Ludwig moved to Berlin in 1992. The Wall had recently come down and it was an exciting, heady time for art, design, music and culture. "Berlin was exploding culturally," he says, "It was a mecca for young architects and artists." Yet without understanding the language, the city initially presented Ludwig with a most isolating and difficult period. "The whole experience taught me an invaluable lesson: that language is one of the most powerful tools of design," he explains.
"To describe your design intent — what someone is buying into — to articulate the quality of the space or object before they actually see and experience it, you have to use words as well as images," he says. "You're dealing with layers of meaning and nuance and you need to be able to capture the quality of an envisioned experience. Without the subtlety that comes with a refined command of the language, the designer is stripped of an essential tool of creativity and communication through human connection." His time in Europe and later, in Chicago and New York, enabled Ludwig to develop a design philosophy that incorporates both experience and object.

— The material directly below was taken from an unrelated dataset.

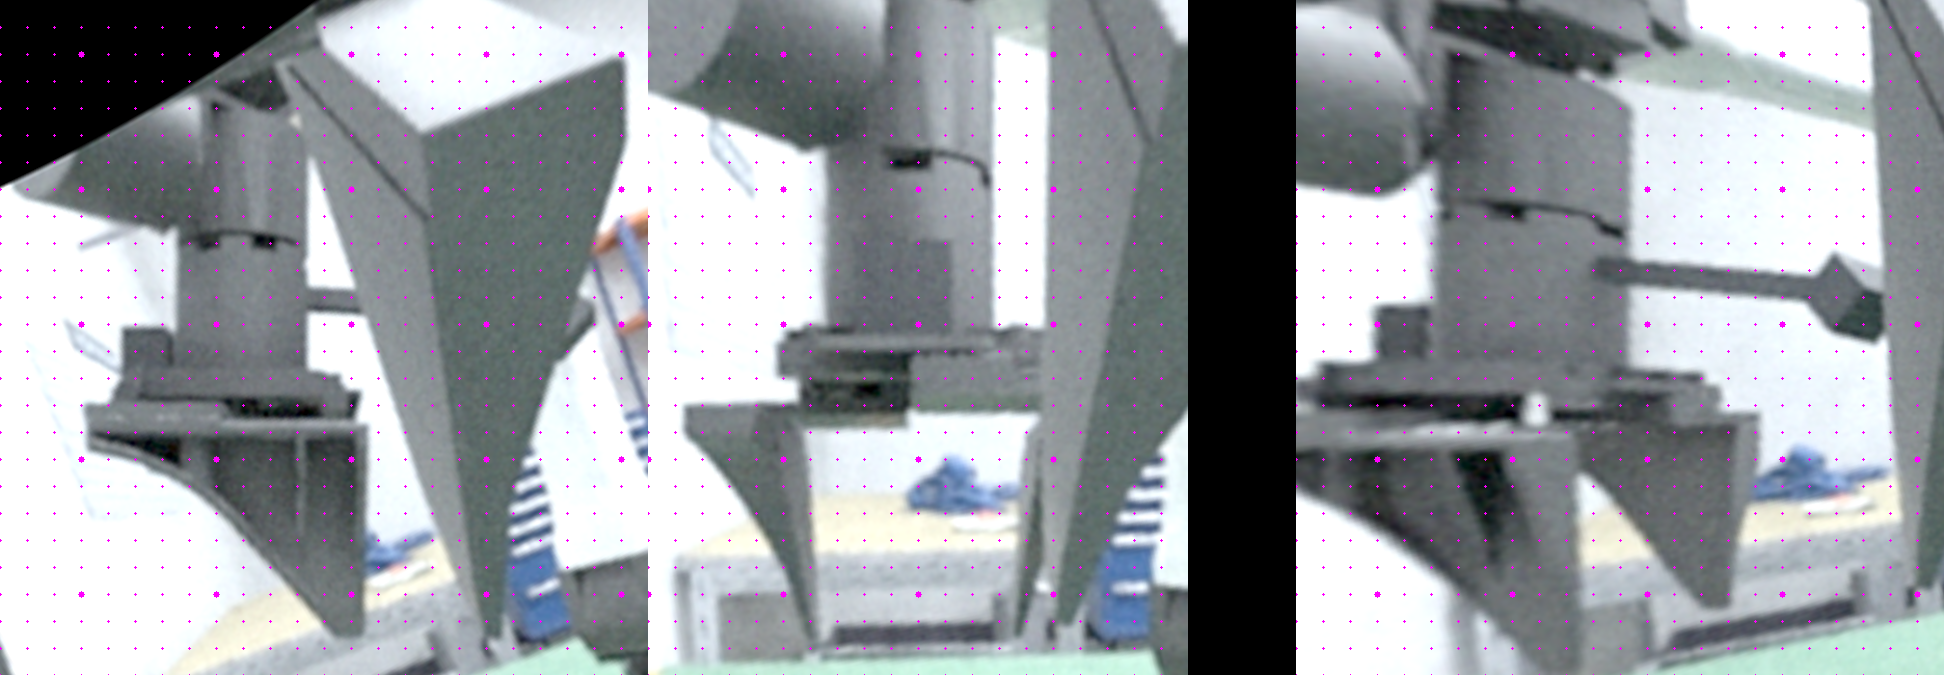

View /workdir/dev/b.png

So how did such a hip, world-savvy designer end up in Grand Rapids, Michigan designing office furniture? "I'd been on my own for several years and had done everything from a partnership with 20 people to being on my own," he explains. "I had just finished a big project — a mixed-use building in the center of Berlin. It was a great experience but I realized I wanted to contribute on a larger scale than what an individual consultant can do." Jim Hackett, Steelcase's CEO, had clarified integrated architecture, furniture and technology as the core vision for the company and Ludwig thought, "I've done technology projects, I've done furniture and I'm an architect. What could be better?"

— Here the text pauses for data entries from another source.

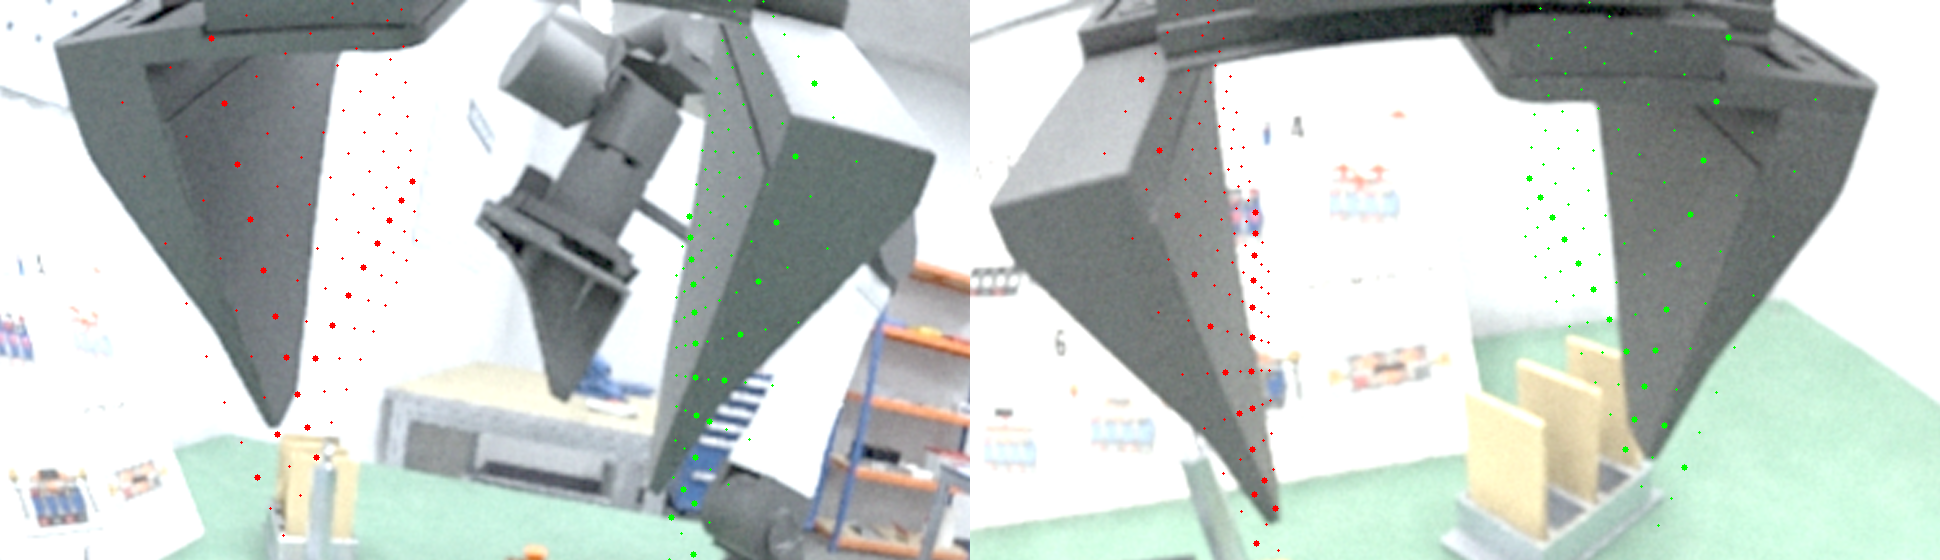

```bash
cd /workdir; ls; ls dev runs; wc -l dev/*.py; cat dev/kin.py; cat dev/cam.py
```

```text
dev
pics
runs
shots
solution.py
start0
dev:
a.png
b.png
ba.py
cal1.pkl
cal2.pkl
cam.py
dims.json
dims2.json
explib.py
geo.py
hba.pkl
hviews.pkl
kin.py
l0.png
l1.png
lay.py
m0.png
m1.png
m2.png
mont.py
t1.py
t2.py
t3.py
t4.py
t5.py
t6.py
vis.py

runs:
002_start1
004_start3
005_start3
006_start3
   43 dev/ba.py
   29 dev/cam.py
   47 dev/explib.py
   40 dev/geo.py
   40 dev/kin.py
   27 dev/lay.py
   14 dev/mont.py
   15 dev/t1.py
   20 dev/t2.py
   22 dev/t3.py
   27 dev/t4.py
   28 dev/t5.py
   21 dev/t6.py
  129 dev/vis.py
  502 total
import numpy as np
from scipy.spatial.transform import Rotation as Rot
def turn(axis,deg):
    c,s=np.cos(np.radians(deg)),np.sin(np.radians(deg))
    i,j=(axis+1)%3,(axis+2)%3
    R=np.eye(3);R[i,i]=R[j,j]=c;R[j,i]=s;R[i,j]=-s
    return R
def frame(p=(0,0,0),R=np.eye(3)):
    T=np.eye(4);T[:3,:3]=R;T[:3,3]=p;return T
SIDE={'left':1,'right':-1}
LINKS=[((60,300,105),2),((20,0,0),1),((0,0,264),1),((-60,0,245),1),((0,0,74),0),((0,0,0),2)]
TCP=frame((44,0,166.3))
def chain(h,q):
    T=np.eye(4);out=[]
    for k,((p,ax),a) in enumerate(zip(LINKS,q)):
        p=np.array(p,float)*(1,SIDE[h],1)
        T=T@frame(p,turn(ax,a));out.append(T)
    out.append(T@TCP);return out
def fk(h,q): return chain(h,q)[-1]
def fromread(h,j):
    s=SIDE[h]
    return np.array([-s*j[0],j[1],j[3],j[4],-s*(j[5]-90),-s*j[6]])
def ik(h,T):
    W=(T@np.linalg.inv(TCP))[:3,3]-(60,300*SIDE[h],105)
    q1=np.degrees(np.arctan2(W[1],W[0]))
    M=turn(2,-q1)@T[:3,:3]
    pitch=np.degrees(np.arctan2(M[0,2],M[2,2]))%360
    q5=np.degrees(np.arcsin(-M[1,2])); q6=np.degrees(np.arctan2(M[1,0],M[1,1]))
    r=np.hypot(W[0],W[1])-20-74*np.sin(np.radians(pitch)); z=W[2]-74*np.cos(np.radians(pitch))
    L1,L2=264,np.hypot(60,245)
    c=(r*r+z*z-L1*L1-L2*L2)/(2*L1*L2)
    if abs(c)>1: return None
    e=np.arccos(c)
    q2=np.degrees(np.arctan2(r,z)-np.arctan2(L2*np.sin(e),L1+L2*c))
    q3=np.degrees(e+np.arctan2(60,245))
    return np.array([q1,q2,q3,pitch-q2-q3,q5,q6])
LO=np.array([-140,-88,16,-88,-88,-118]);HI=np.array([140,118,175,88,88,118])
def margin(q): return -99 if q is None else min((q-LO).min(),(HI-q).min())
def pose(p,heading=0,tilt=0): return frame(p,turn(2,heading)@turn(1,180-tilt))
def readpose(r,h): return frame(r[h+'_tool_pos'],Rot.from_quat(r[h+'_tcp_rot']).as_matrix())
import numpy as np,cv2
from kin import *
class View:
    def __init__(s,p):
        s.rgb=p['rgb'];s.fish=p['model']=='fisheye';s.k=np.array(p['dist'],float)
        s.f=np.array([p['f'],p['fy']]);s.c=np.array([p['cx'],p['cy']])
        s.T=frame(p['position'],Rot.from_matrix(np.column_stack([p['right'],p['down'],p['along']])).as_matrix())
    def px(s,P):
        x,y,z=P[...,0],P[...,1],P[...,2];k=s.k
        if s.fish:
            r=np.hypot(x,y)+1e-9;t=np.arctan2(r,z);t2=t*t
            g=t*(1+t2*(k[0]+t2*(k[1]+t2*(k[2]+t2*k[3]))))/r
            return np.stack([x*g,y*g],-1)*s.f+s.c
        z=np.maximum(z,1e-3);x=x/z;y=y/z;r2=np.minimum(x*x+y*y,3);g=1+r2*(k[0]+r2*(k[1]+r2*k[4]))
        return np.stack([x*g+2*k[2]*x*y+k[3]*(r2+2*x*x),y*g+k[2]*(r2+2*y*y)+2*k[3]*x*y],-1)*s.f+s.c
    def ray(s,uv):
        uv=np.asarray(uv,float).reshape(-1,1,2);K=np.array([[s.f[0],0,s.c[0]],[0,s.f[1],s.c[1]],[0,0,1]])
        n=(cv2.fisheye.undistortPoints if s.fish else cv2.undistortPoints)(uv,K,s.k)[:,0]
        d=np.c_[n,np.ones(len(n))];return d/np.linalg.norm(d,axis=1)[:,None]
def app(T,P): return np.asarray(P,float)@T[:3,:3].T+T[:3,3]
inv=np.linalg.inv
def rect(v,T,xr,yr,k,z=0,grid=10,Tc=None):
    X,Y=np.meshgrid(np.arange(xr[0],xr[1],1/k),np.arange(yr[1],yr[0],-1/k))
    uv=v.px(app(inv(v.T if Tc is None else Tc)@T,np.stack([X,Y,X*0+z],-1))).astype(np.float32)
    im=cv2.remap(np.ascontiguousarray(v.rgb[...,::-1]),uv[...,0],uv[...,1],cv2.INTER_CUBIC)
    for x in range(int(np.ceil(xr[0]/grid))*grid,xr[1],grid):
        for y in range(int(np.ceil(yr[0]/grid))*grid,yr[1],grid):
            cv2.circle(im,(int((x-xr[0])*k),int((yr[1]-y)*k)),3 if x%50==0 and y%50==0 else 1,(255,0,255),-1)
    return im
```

Like any good design-driven company, Steelcase's focus is on the user — in this case, the individual at work. Yet Ludwig takes the end-user approach to design one step further: "When we say ‘the user,' we see everyone who touches the product — the person sitting in the chair, the person specifying it, the person who assembles it or takes it off the truck and uncrates it," he says. "Design thinking has value from end-to-end — it's multi-layered and continually refreshes itself."
The contract furniture industry was built on a model of discreet systems for discreet needs — companies created a systems line, then another system and then another. Ludwig sees things as more inter-connected. "We're living in a very pluralistic world. There's not one vision that's going to lastingly dominate. We are as much about what goes on around our products as the products themselves – broader social issues, cultural issues, anthropological issues, all those intertwined things. That's where the experience becomes core to the design problem and the language of design."
Design is a strategic partnership, not just a service, and Ludwig says it's a good investment too because problem-solving is the root of the design character. "That's why I love spending time talking about things that on the surface would have very little to do with my job description — the design of businesses, operational strategies, social concerns. Of course, in the end, I also want everybody to look at our products and say ‘Damn, that's beautiful.'"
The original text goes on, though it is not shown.